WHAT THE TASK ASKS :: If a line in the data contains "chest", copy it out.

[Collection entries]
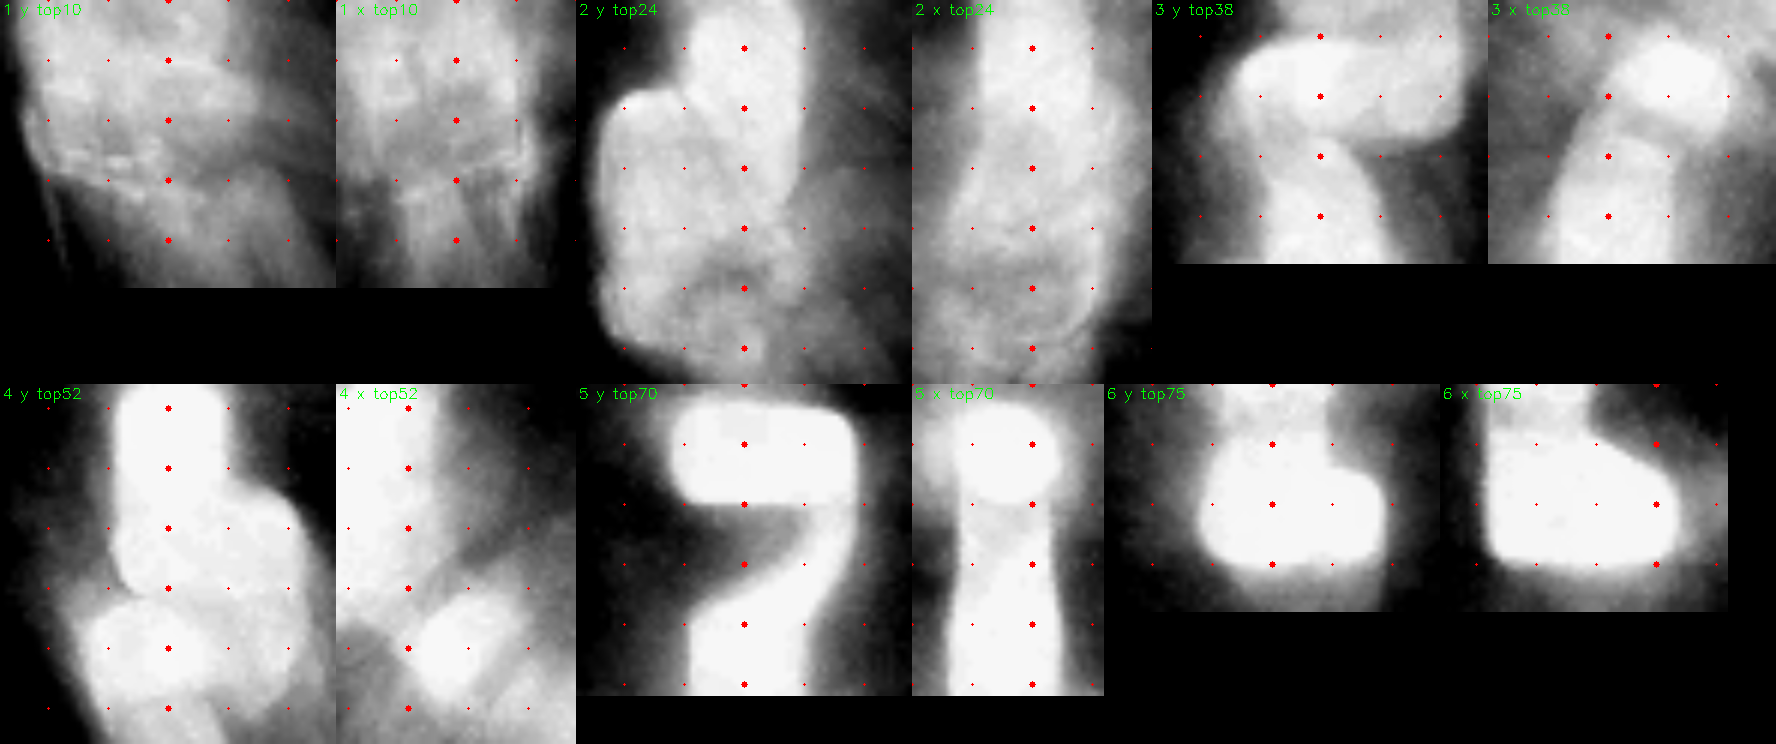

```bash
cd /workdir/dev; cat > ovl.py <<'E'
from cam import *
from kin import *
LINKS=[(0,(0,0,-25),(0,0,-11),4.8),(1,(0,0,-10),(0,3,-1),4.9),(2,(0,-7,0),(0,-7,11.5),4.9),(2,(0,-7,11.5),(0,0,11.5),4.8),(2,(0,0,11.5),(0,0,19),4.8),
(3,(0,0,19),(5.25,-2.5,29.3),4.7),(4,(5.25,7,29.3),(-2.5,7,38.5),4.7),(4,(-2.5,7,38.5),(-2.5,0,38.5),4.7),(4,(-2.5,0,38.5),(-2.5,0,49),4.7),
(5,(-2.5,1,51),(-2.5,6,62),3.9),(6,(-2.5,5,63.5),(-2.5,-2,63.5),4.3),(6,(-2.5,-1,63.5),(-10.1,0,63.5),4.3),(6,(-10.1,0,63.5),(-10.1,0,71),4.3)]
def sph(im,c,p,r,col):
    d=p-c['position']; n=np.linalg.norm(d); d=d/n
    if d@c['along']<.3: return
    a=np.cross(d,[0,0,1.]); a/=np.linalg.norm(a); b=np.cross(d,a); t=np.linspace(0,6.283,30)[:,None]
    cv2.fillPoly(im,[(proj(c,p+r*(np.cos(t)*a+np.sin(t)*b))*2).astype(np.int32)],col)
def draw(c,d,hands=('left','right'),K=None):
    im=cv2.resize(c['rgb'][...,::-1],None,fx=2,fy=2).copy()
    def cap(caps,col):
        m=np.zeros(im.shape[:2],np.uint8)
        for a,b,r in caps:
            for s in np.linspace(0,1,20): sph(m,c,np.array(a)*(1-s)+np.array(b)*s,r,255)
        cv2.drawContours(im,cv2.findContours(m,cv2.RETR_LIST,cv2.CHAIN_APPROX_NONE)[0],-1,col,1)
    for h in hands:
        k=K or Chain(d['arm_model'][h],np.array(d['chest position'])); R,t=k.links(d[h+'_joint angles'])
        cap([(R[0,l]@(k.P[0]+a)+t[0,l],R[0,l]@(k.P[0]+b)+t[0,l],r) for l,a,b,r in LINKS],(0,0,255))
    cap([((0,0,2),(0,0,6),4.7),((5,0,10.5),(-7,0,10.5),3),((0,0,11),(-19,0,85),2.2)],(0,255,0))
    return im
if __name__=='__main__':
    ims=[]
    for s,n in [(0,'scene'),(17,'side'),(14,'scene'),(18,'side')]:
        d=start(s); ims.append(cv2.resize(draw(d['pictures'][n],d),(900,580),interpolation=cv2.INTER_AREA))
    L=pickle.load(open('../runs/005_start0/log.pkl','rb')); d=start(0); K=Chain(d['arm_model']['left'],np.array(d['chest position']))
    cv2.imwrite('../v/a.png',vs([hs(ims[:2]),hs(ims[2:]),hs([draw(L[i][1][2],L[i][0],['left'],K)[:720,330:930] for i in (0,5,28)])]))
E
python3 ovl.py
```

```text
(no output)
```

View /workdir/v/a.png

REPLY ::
        k=K or Chain(d['arm_model'][h],np.array(d['chest position'])); R,t=k.links(d[h+'_joint angles'])
    L=pickle.load(open('../runs/005_start0/log.pkl','rb')); d=start(0); K=Chain(d['arm_model']['left'],np.array(d['chest position']))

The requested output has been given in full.